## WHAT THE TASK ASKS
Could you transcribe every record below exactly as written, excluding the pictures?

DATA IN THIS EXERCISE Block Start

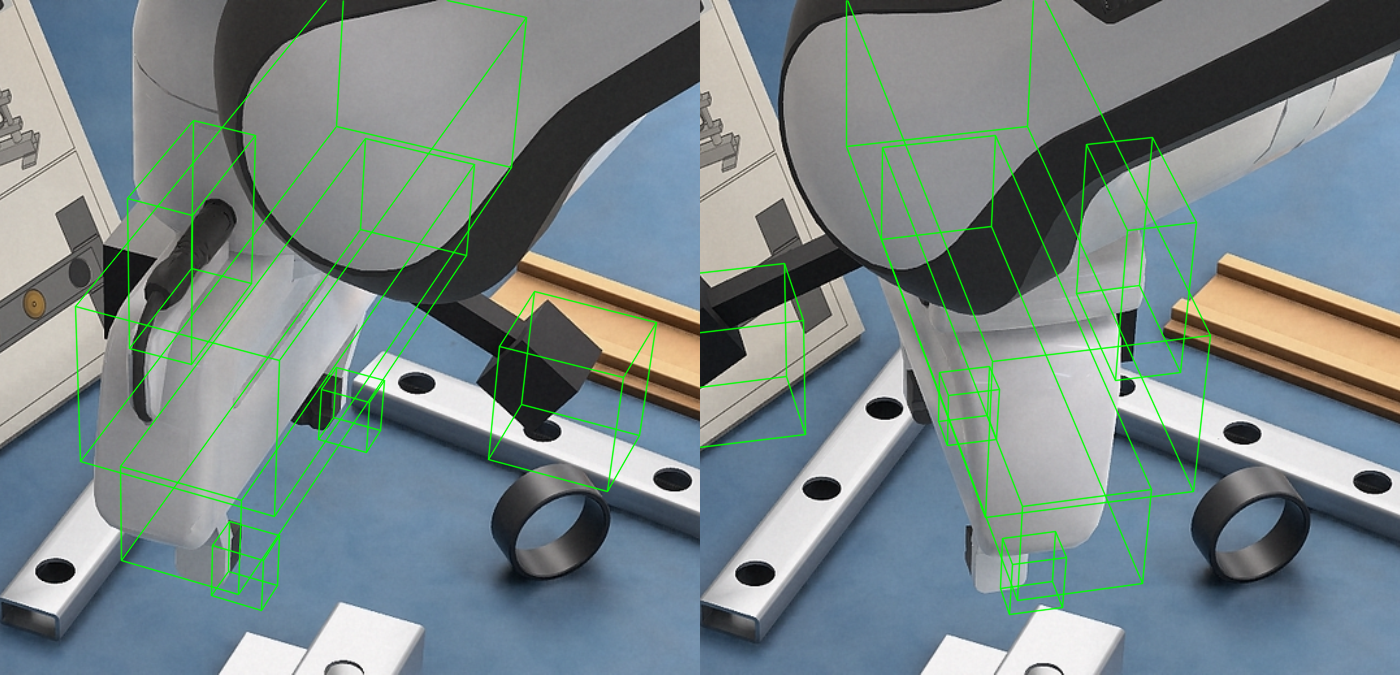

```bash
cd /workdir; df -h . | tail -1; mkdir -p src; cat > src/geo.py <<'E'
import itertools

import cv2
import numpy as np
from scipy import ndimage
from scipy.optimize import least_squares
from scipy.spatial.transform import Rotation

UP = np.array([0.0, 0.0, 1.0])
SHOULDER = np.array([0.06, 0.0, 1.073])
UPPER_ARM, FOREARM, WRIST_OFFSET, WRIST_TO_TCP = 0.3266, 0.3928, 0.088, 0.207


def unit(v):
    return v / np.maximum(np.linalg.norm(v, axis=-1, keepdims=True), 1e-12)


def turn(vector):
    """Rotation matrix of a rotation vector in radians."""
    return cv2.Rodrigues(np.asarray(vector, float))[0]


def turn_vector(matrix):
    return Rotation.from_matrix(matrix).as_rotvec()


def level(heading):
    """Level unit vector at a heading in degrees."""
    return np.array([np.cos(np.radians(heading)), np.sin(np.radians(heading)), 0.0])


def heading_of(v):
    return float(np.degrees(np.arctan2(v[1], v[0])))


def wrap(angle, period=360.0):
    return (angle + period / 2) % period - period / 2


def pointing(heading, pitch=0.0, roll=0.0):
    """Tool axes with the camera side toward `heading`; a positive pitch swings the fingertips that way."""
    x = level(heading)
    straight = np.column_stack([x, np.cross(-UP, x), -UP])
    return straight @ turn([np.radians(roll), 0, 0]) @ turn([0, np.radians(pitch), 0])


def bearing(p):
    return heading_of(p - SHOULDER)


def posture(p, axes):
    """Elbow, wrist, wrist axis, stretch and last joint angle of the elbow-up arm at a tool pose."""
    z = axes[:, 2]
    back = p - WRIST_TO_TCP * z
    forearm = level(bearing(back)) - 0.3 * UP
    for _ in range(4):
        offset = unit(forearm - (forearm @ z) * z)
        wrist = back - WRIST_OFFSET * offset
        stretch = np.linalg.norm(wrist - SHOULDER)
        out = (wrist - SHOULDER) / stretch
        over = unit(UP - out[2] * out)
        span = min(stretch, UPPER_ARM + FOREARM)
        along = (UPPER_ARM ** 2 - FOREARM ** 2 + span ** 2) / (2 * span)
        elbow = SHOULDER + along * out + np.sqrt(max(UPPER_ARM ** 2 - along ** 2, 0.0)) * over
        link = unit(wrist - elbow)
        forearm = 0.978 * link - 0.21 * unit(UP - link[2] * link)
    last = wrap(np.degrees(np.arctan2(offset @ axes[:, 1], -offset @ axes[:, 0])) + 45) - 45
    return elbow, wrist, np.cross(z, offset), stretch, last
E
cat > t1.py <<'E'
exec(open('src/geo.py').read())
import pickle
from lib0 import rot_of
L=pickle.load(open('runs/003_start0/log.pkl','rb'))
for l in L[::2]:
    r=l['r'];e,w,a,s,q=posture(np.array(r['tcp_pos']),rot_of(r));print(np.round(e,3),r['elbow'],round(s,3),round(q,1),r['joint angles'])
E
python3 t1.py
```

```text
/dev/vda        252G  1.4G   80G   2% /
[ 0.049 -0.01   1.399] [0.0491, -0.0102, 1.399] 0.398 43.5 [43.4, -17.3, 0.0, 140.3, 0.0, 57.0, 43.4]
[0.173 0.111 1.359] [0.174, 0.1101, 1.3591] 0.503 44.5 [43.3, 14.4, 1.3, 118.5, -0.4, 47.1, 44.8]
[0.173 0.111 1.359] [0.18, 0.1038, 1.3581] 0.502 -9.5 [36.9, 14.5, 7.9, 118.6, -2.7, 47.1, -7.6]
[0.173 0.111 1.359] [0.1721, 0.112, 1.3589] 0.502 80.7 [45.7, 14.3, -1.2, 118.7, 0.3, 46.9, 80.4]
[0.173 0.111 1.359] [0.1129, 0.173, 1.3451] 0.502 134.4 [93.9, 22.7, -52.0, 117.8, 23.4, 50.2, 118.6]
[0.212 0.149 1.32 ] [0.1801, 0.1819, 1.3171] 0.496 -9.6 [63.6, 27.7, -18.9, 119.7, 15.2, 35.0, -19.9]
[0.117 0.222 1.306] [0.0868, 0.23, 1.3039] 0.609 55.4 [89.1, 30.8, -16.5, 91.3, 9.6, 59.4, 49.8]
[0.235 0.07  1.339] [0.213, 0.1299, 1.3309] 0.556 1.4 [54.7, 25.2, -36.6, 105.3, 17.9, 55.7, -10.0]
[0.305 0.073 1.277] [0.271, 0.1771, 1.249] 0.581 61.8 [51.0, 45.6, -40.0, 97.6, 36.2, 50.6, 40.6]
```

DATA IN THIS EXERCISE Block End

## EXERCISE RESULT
```bash
cd /workdir; df -h . | tail -1; mkdir -p src; cat > src/geo.py <<'E'
import itertools

import cv2
import numpy as np
from scipy import ndimage
from scipy.optimize import least_squares
from scipy.spatial.transform import Rotation

UP = np.array([0.0, 0.0, 1.0])
SHOULDER = np.array([0.06, 0.0, 1.073])
UPPER_ARM, FOREARM, WRIST_OFFSET, WRIST_TO_TCP = 0.3266, 0.3928, 0.088, 0.207


def unit(v):
    return v / np.maximum(np.linalg.norm(v, axis=-1, keepdims=True), 1e-12)


def turn(vector):
    """Rotation matrix of a rotation vector in radians."""
    return cv2.Rodrigues(np.asarray(vector, float))[0]


def turn_vector(matrix):
    return Rotation.from_matrix(matrix).as_rotvec()


def level(heading):
    """Level unit vector at a heading in degrees."""
    return np.array([np.cos(np.radians(heading)), np.sin(np.radians(heading)), 0.0])


def heading_of(v):
    return float(np.degrees(np.arctan2(v[1], v[0])))


def wrap(angle, period=360.0):
    return (angle + period / 2) % period - period / 2


def pointing(heading, pitch=0.0, roll=0.0):
    """Tool axes with the camera side toward `heading`; a positive pitch swings the fingertips that way."""
    x = level(heading)
    straight = np.column_stack([x, np.cross(-UP, x), -UP])
    return straight @ turn([np.radians(roll), 0, 0]) @ turn([0, np.radians(pitch), 0])


def bearing(p):
    return heading_of(p - SHOULDER)


def posture(p, axes):
    """Elbow, wrist, wrist axis, stretch and last joint angle of the elbow-up arm at a tool pose."""
    z = axes[:, 2]
    back = p - WRIST_TO_TCP * z
    forearm = level(bearing(back)) - 0.3 * UP
    for _ in range(4):
        offset = unit(forearm - (forearm @ z) * z)
        wrist = back - WRIST_OFFSET * offset
        stretch = np.linalg.norm(wrist - SHOULDER)
        out = (wrist - SHOULDER) / stretch
        over = unit(UP - out[2] * out)
        span = min(stretch, UPPER_ARM + FOREARM)
        along = (UPPER_ARM ** 2 - FOREARM ** 2 + span ** 2) / (2 * span)
        elbow = SHOULDER + along * out + np.sqrt(max(UPPER_ARM ** 2 - along ** 2, 0.0)) * over
        link = unit(wrist - elbow)
        forearm = 0.978 * link - 0.21 * unit(UP - link[2] * link)
    last = wrap(np.degrees(np.arctan2(offset @ axes[:, 1], -offset @ axes[:, 0])) + 45) - 45
    return elbow, wrist, np.cross(z, offset), stretch, last
E
cat > t1.py <<'E'
exec(open('src/geo.py').read())
import pickle
from lib0 import rot_of
L=pickle.load(open('runs/003_start0/log.pkl','rb'))
for l in L[::2]:
    r=l['r'];e,w,a,s,q=posture(np.array(r['tcp_pos']),rot_of(r));print(np.round(e,3),r['elbow'],round(s,3),round(q,1),r['joint angles'])
E
python3 t1.py
```

```text
/dev/vda        252G  1.4G   80G   2% /
[ 0.049 -0.01   1.399] [0.0491, -0.0102, 1.399] 0.398 43.5 [43.4, -17.3, 0.0, 140.3, 0.0, 57.0, 43.4]
[0.173 0.111 1.359] [0.174, 0.1101, 1.3591] 0.503 44.5 [43.3, 14.4, 1.3, 118.5, -0.4, 47.1, 44.8]
[0.173 0.111 1.359] [0.18, 0.1038, 1.3581] 0.502 -9.5 [36.9, 14.5, 7.9, 118.6, -2.7, 47.1, -7.6]
[0.173 0.111 1.359] [0.1721, 0.112, 1.3589] 0.502 80.7 [45.7, 14.3, -1.2, 118.7, 0.3, 46.9, 80.4]
[0.173 0.111 1.359] [0.1129, 0.173, 1.3451] 0.502 134.4 [93.9, 22.7, -52.0, 117.8, 23.4, 50.2, 118.6]
[0.212 0.149 1.32 ] [0.1801, 0.1819, 1.3171] 0.496 -9.6 [63.6, 27.7, -18.9, 119.7, 15.2, 35.0, -19.9]
[0.117 0.222 1.306] [0.0868, 0.23, 1.3039] 0.609 55.4 [89.1, 30.8, -16.5, 91.3, 9.6, 59.4, 49.8]
[0.235 0.07  1.339] [0.213, 0.1299, 1.3309] 0.556 1.4 [54.7, 25.2, -36.6, 105.3, 17.9, 55.7, -10.0]
[0.305 0.073 1.277] [0.271, 0.1771, 1.249] 0.581 61.8 [51.0, 45.6, -40.0, 97.6, 36.2, 50.6, 40.6]
```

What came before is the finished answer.